Конан протянул ей листок.
— Что это?
Сиотвия удивленно вскинула брови. Аниэла иэла и Мелия подошли, чтобы посмотреть.
— План дома.
Аниэла вздохнула с облегчением.
— Ах, Конан! — Она весело взглянула на киммерийца.— Успокойся, план дома может составить любой из побывавших у нас, а таких в Шадизаре сотни! — Она улыбнулась ему обворожительной улыбкой, которая даже теперь могла свести с ума кого угодно.
Конан невольно вздохнул:
— Значит, любой может нарисовать?
— Конечно! — радостно подтвердила она.
— И план первого этажа, который весь, за исключением овального зала, отдан в распоряжение прислуги? — спросил Конан, не сводя с нее пристального взгляда.
Улыбка застыла на лице Аниэлы.
— Вплоть до погребов и кладовок, где в случае надобности можно спрятаться? — продолжал он.
Женщина побледнела.
— Ты прав, Конан,— вместо дочери ответила Сиотвия,— мы будем приглядывать за слугами, но вот воины Бруна…
— Воины Бруна ни при чем,— убежденно ответил он.— Это было бы слишком.
— Но ведь сегодняшние ночные гости — аренджунцы?— возразила Сиотвия.— Если жрецы наняли их, могли нанять и еще кого-то.
— Верно, — кивнул Конан, — но Эль-Карам и Бен-Сауф — знаменитые похитители людей. Именно поэтому к ним и обратились.
— Но что если…
— У них просто не было времени.
Конан упорно стоял на своем.
— Хорошо.— Сиотвия решила прекратить ненужный спор.— Сегодня должен появиться Мэгил. Мы просили его выяснить все, что можно, и надеюсь, его приход прояснит наше положение окончательно.— Она обернулась к Конану: — Ты хотел сказать еще что-то?
Киммериец кивнул:
— Я хотел спросить: вы убедились в серьезности и настойчивости наших врагов?
— Мы и не сомневались в этом.— Сиотвия ответила за всех.
— Тогда я хочу повторить и свое предложение: Мелия должна уехать.
— Нет.— Мелия побледнела и умоляюще посмотрела на могучего варвара, впервые заговорив с ним.— Как только мы покинем Шадизар, мы станем беззащитными, и меня уже ничто не спасет. Я боюсь…
Киммериец посмотрел на Аниэлу и Сиотвию и, хотя обе молчали, понял, что они согласны с девушкой.
— Хотя мы и не можем рассчитывать на защиту Управителя, но здесь, по крайней мере, днем, никто не отваживается нападать на дом Главного Королевского Дознавателя. Это уже немало.

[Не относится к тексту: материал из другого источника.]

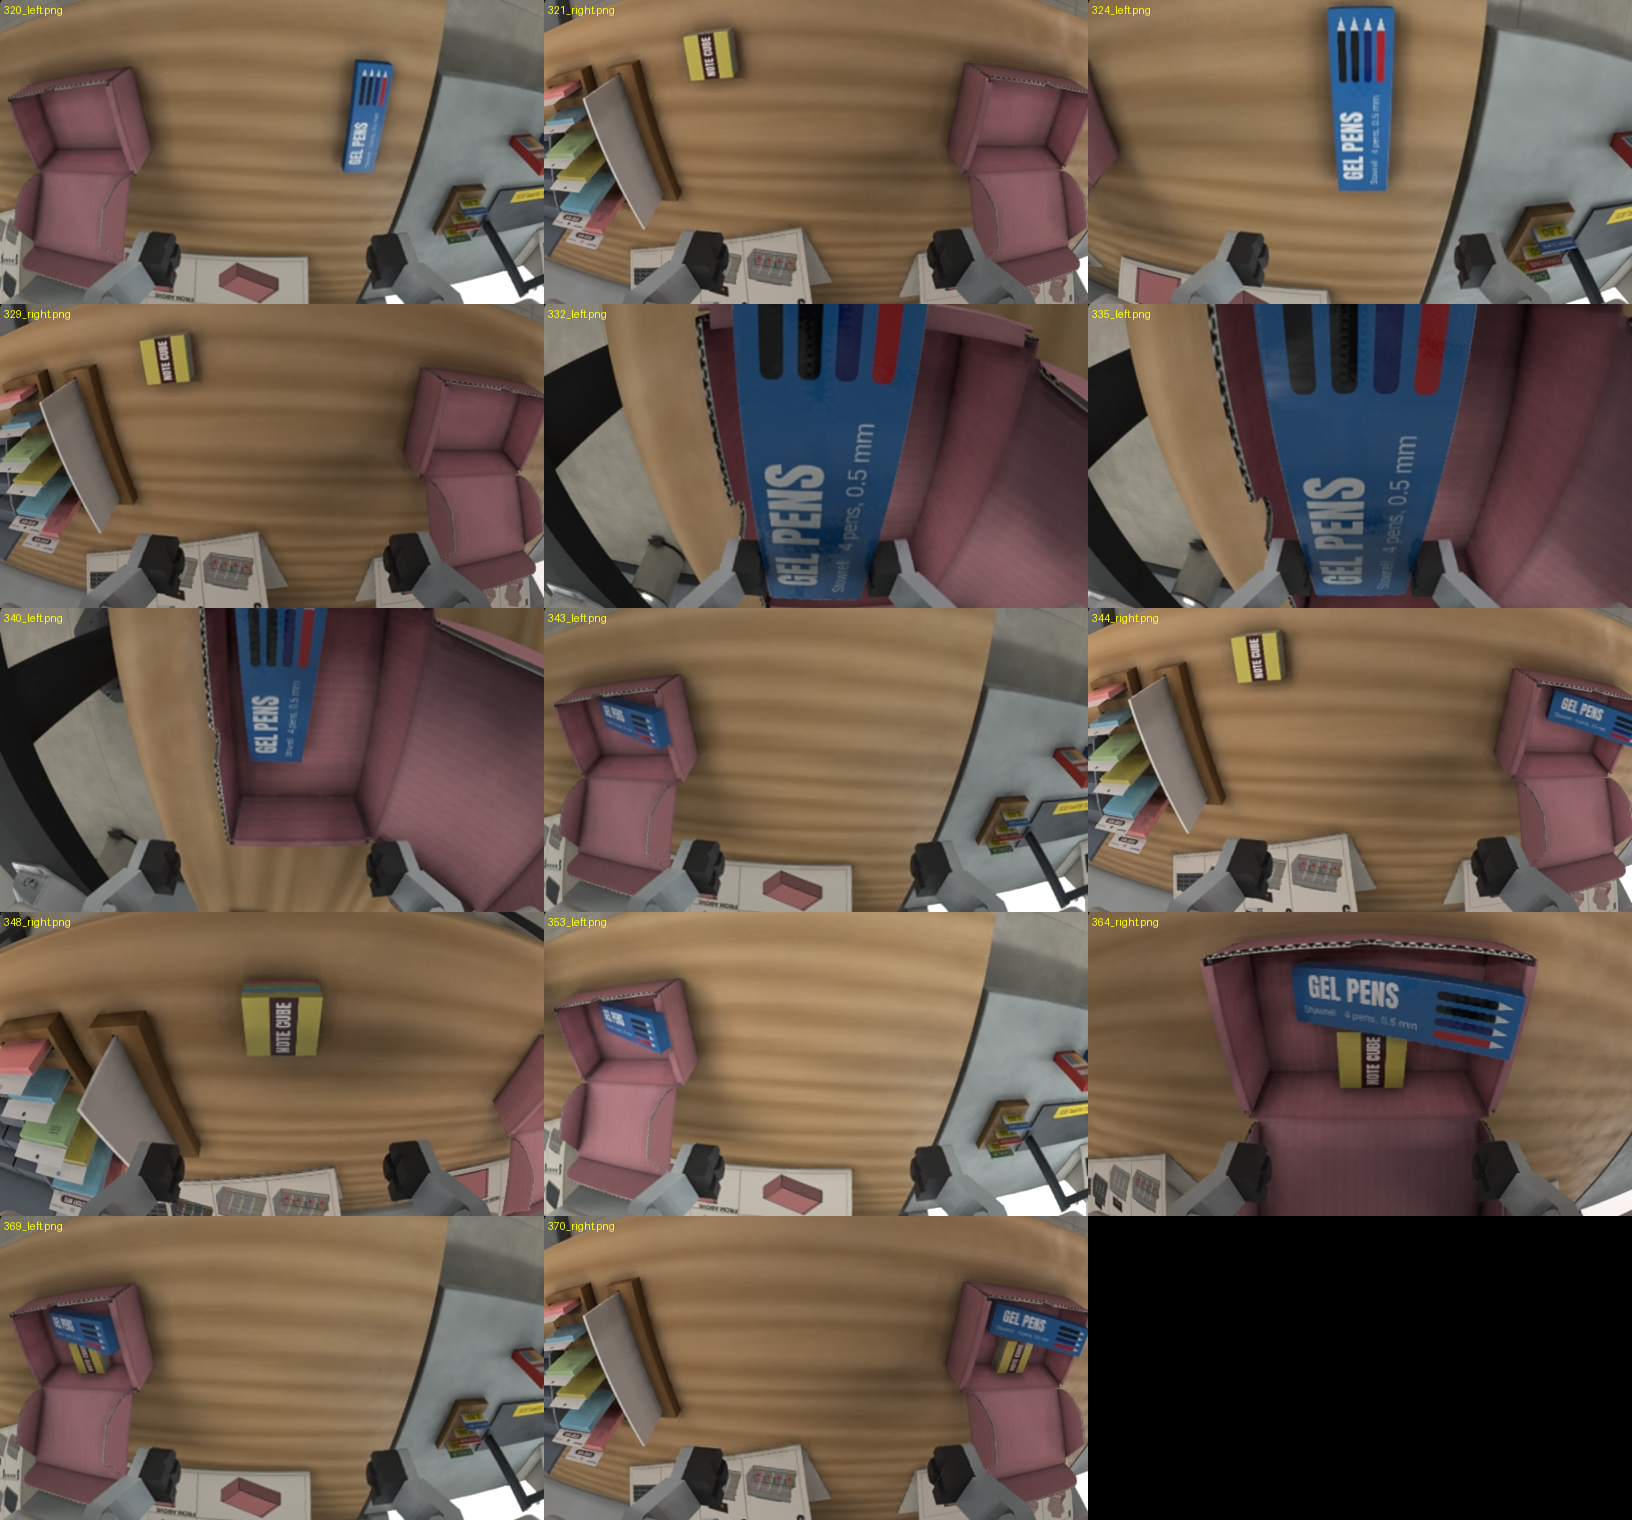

Сиотвия серьезно посмотрела в глаза Конану:
— Будь я молодой женщиной, я бы согласилась на твое предложение.— Она лукаво улыбнулась северянину.— Но я бабушка Мелии и тоже говорю: «Нет». В степи или в горах, неважно, на вас немедленно будет объявлена охота.
— Полное единство.— Он беспомощно развел руками, все трое, как по команде, улыбнулись ему,
и Конан невесело покачал головой.— Так, может, сделаем вид? Пусть Хараг думает, что Мелия покинула Шадизар!— Ничего не имею против.
— Конан! Опять Конан!
Xapaг ходил из угла в угол, не находя себе места от душившей его злости. Достигнув почти вершины власти, он привык к слепому повиновению, к тому, что любое его желание немедленно выполнялось, а малейшее непослушание, да что там непослушание, только мысль о нем, просто проявление недовольства жестоко и немедленно карались.
Теперь же какой-то мелкий воришка, по которому давно плачет топор палача, этот варвар, спустившийся с Киммерийских гор, смел противиться ему! Противиться?! Он нарушил все его планы, сначала поймав его жреца, специально обученного для таких дел, а потом — нанятую им банду похитителей людей из Аренджуна! Лучшую во всей Заморе!
Рамсис сидел в кресле, с удовольствием потягивая кисловатое ледяное стигийское вино, которое предпочитал всем прочим, и с интересом наблюдал за своим приятелем. Впрочем, приятель — не совсем верно. У жреца Сета не было друзей, приятелей, возлюбленных — всего того, к чему стремятся прочие люди. По крайней мере, люди обычные. У него были рабы, слуги и наложницы, которых он изредка одаривал, если они умели ублажить его как следует, или наоборот — приносил в жертву своему мрачному богу, и последнее случалось гораздо чаще. Но иногда он словно вспоминал, что между людьми бывают и иные отношения — не только рабское подчинение, но и равноправное сотрудничество, правда случалось такое редко и исключительно в силу необходимости. К тому же такие отношения не нравились стигийцу, ведь с равноправным партнером приходится делить плоды победы, и тут он был бессилен что-либо изменить, утешая себя мыслью, что мир, к сожалению, еще несовершенен.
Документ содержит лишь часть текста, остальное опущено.